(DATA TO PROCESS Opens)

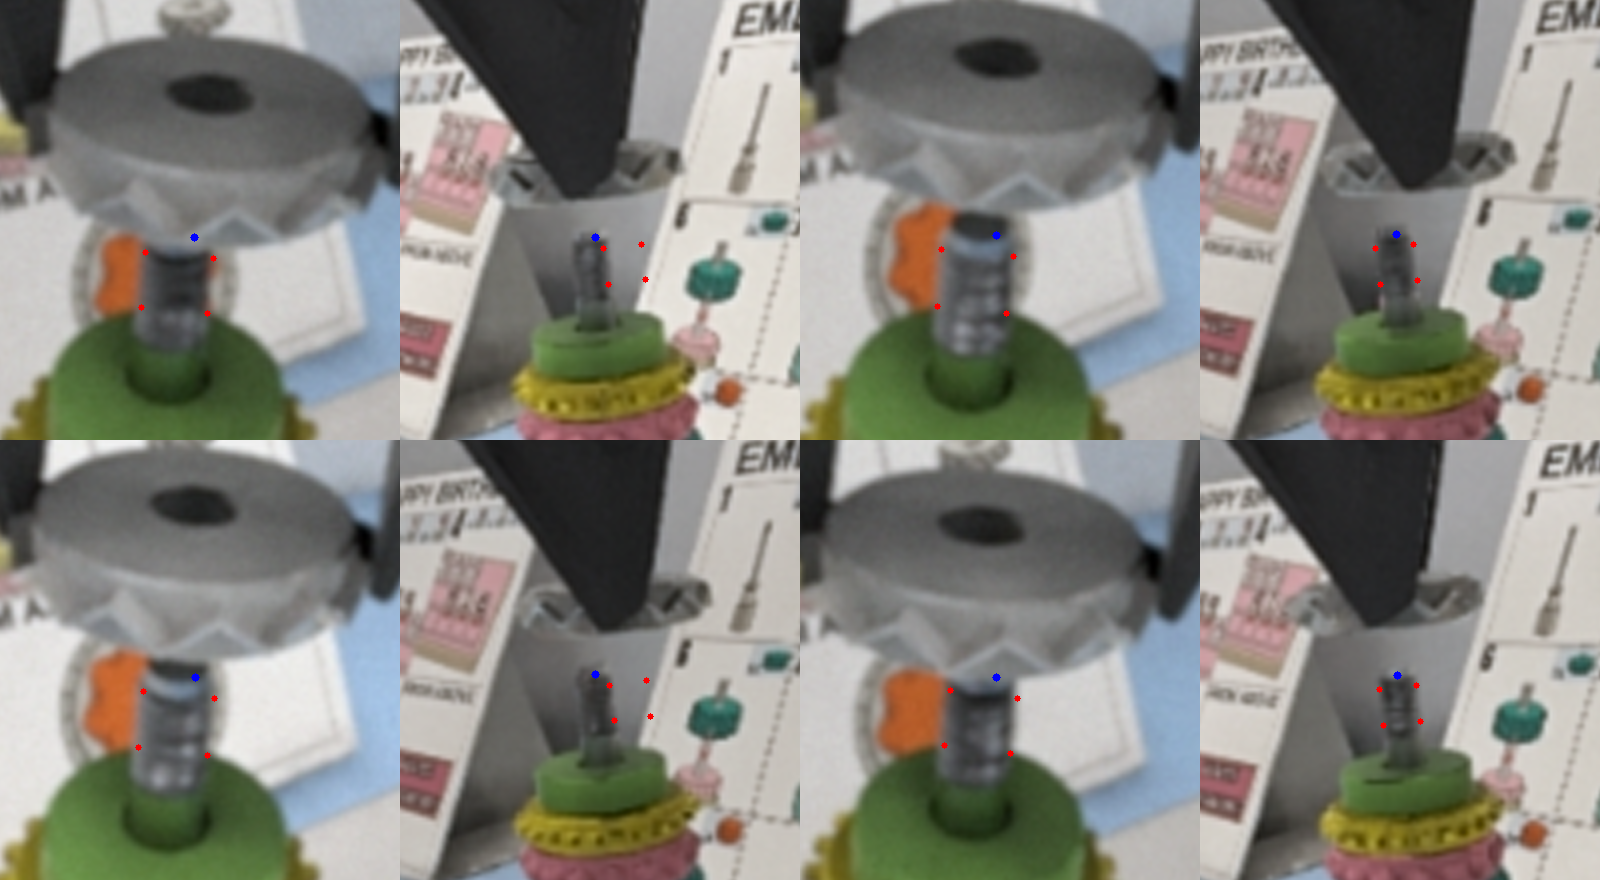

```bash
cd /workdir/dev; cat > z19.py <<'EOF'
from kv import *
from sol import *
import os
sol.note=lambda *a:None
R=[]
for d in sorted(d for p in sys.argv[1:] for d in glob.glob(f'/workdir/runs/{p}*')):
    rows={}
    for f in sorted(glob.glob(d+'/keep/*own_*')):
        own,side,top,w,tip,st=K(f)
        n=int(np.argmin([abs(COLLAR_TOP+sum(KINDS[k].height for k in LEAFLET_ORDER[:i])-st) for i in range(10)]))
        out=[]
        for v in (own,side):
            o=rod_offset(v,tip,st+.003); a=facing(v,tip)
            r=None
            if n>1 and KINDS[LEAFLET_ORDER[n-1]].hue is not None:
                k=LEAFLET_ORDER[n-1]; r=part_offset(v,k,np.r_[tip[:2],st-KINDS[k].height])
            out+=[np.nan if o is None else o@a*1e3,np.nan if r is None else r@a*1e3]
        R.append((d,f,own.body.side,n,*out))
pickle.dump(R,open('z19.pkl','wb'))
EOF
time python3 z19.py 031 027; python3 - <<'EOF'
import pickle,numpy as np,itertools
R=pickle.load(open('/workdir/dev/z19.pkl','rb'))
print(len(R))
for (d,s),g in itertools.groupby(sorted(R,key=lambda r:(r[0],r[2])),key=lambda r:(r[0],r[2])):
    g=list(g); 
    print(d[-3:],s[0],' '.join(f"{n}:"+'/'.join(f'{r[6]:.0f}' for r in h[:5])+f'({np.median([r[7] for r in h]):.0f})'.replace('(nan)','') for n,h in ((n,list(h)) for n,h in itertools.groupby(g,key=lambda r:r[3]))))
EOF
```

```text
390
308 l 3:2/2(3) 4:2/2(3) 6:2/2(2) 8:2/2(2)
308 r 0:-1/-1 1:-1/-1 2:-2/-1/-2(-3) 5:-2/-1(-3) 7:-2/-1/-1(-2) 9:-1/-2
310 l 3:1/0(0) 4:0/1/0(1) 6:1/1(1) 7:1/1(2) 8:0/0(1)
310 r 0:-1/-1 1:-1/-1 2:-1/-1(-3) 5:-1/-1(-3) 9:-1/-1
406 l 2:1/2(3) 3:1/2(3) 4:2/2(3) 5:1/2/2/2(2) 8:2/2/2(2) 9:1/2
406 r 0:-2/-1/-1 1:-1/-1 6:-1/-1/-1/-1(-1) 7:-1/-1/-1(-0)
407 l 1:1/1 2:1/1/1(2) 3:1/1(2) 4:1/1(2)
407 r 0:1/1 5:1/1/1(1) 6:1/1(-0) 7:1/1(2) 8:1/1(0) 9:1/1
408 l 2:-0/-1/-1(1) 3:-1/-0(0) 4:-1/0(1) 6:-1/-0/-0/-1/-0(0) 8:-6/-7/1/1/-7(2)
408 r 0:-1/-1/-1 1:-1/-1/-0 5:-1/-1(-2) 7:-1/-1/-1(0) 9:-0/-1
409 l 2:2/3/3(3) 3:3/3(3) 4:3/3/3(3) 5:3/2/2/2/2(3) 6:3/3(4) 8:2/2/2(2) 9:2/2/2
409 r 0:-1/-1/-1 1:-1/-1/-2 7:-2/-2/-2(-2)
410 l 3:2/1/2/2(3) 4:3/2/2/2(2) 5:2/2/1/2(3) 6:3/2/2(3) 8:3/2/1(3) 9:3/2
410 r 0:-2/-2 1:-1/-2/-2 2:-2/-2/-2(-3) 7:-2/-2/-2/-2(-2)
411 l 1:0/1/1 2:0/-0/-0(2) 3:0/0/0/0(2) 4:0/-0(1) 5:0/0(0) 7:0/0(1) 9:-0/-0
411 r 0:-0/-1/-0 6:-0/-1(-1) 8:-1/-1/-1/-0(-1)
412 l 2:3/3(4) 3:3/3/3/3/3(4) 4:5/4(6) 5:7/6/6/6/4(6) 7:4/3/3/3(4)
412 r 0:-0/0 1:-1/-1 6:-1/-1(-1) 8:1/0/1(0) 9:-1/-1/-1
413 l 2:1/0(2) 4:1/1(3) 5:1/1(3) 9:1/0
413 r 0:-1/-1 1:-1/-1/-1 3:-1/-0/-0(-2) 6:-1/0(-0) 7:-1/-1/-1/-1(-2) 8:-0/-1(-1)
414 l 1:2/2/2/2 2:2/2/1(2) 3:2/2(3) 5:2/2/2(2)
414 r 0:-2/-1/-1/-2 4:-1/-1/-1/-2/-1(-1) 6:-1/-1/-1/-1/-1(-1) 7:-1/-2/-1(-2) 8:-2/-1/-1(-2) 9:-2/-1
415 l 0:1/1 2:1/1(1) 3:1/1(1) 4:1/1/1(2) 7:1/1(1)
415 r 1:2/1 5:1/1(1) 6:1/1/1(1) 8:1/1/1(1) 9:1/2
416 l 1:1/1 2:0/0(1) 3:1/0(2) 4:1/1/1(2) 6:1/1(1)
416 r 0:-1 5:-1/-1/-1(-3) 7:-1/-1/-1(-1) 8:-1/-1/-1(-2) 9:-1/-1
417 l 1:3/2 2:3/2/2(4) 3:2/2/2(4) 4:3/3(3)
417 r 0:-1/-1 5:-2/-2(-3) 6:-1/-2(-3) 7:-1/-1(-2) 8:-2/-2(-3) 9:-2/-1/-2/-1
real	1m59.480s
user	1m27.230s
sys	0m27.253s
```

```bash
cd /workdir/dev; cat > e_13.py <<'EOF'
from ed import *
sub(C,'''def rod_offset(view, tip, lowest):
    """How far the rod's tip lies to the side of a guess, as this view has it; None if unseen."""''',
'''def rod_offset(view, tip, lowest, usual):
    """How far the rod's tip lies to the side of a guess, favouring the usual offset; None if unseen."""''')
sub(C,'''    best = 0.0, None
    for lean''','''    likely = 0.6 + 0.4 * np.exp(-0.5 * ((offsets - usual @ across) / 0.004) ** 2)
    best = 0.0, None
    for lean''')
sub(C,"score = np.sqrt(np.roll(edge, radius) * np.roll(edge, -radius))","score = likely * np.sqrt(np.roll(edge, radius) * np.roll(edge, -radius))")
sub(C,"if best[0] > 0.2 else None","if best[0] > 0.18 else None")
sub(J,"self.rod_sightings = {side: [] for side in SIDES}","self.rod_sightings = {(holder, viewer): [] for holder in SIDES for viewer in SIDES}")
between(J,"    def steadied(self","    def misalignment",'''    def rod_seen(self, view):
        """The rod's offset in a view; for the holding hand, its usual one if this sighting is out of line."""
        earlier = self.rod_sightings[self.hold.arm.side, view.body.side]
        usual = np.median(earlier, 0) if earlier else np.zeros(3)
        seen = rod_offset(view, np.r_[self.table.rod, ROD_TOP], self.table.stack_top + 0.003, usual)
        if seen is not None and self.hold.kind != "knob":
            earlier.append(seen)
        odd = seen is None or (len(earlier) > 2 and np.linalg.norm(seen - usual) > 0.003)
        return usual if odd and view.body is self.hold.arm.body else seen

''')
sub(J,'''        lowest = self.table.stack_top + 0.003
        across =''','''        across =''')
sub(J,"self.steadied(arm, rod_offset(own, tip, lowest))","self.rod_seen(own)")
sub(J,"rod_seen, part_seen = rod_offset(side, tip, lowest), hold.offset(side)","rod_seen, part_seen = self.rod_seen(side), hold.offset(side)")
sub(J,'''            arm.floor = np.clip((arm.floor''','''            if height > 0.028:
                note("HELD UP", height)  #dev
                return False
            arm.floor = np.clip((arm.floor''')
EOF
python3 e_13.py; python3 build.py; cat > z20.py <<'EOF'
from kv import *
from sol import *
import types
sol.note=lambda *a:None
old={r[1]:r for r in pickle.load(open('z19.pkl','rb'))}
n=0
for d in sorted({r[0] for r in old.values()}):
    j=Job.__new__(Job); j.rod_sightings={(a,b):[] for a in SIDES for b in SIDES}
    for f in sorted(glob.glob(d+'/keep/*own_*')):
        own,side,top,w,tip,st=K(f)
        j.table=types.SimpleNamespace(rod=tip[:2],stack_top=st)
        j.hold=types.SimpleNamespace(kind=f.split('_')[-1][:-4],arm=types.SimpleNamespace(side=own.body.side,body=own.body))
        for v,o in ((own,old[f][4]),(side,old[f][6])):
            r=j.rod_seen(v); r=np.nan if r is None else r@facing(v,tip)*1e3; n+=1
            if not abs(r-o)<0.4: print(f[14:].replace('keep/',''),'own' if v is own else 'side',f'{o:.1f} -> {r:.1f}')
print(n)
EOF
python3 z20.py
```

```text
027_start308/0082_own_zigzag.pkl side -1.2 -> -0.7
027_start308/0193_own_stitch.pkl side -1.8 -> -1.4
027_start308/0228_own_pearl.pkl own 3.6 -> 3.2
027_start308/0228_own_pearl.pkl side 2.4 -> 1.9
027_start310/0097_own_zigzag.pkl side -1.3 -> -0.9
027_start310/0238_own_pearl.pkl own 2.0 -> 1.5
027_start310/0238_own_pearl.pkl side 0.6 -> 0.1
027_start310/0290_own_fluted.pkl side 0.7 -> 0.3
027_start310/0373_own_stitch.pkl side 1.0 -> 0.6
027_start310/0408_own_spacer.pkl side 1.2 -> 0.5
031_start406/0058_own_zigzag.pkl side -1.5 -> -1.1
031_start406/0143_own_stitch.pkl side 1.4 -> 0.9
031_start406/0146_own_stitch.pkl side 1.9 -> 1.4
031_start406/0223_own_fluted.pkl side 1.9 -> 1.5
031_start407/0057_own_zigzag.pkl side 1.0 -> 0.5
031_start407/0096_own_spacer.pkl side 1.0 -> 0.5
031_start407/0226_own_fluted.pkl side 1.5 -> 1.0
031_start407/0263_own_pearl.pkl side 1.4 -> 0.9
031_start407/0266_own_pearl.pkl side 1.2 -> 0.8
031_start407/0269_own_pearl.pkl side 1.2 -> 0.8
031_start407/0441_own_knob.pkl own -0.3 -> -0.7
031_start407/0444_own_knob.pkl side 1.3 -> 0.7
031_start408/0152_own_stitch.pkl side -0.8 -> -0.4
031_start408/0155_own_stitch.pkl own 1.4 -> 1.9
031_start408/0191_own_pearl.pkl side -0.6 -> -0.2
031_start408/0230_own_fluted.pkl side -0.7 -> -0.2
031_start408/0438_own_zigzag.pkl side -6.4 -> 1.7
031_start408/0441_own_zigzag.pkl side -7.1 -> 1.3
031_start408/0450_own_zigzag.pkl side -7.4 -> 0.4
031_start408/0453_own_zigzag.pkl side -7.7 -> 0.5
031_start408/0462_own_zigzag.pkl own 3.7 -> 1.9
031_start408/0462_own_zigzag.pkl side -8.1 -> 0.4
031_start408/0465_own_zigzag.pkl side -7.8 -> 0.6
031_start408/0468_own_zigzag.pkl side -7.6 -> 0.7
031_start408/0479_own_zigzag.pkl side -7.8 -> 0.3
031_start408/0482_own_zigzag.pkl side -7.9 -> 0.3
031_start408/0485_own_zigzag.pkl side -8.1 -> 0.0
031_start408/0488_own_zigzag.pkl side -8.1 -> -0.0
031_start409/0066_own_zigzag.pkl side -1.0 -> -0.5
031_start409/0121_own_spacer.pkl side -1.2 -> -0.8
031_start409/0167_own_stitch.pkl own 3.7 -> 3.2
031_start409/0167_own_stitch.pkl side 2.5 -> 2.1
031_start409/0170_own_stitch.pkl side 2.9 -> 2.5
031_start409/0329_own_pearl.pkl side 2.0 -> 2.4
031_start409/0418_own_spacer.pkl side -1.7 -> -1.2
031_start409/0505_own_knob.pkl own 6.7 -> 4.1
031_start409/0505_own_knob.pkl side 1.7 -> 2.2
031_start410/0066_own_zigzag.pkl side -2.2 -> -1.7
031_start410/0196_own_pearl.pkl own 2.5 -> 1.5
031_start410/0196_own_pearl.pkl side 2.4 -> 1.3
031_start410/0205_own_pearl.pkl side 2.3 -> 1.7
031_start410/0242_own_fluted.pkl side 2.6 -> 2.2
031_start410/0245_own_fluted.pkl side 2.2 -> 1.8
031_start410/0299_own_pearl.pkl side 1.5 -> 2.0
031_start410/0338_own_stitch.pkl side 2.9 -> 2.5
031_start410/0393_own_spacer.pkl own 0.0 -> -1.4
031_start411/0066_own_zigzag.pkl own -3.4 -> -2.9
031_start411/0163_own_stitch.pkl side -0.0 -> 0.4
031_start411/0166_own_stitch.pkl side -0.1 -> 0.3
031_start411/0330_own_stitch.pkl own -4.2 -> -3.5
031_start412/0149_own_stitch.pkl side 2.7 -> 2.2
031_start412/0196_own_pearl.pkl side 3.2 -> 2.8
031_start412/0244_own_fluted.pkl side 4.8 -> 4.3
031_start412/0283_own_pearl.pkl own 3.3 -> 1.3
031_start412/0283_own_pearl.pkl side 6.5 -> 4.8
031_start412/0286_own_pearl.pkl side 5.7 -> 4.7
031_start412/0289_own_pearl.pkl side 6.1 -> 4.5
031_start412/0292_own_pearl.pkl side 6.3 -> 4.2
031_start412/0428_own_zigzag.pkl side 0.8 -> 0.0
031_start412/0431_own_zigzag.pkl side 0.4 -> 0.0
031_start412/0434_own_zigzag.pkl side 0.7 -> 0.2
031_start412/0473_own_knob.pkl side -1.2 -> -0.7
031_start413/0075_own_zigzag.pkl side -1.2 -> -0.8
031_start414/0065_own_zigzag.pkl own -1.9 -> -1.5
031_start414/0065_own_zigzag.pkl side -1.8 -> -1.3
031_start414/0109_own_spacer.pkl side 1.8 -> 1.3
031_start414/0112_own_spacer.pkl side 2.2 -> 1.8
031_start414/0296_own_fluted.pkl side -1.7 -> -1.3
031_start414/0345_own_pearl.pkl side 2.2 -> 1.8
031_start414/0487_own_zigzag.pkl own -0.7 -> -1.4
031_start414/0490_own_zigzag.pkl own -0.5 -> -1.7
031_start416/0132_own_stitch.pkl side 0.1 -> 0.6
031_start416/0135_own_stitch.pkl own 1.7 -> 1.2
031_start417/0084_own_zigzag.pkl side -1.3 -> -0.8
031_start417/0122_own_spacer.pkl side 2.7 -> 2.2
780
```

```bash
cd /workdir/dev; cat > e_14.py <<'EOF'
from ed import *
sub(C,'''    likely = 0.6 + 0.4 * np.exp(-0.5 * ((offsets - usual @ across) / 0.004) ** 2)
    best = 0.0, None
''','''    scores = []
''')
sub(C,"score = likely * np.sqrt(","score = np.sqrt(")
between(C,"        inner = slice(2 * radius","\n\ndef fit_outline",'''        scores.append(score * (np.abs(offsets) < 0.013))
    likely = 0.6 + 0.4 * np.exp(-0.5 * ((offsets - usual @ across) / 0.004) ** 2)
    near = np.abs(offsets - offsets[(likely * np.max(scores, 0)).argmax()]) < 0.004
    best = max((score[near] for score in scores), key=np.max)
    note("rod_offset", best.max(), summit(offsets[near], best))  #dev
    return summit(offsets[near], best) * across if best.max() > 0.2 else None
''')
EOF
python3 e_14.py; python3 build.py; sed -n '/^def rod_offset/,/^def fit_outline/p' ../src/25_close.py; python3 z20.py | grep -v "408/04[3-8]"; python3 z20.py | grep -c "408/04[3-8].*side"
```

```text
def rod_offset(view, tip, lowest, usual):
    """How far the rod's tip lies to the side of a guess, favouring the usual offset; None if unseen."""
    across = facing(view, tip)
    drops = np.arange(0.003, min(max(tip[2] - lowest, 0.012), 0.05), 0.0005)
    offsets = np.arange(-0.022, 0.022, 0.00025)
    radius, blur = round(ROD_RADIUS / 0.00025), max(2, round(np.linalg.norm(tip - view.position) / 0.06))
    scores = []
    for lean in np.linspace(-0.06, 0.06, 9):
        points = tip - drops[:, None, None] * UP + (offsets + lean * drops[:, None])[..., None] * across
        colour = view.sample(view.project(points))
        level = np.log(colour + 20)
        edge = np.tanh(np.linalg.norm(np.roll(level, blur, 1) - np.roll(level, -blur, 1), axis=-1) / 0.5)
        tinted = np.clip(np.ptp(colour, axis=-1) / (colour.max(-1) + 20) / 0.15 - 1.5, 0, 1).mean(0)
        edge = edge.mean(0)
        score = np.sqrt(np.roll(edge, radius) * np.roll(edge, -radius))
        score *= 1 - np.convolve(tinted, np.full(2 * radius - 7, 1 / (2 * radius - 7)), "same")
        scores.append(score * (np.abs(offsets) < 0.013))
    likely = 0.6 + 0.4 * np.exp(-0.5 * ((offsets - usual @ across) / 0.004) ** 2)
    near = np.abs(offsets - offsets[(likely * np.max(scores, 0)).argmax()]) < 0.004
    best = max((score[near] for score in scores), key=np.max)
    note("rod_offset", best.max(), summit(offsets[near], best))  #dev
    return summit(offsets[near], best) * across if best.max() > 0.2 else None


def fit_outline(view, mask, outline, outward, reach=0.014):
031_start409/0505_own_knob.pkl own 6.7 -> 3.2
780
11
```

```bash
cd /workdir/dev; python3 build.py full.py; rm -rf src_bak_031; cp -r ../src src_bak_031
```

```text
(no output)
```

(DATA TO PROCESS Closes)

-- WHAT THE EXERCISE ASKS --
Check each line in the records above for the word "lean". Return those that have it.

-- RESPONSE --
    for lean''','''    likely = 0.6 + 0.4 * np.exp(-0.5 * ((offsets - usual @ across) / 0.004) ** 2)
    for lean''')
    for lean in np.linspace(-0.06, 0.06, 9):
        points = tip - drops[:, None, None] * UP + (offsets + lean * drops[:, None])[..., None] * across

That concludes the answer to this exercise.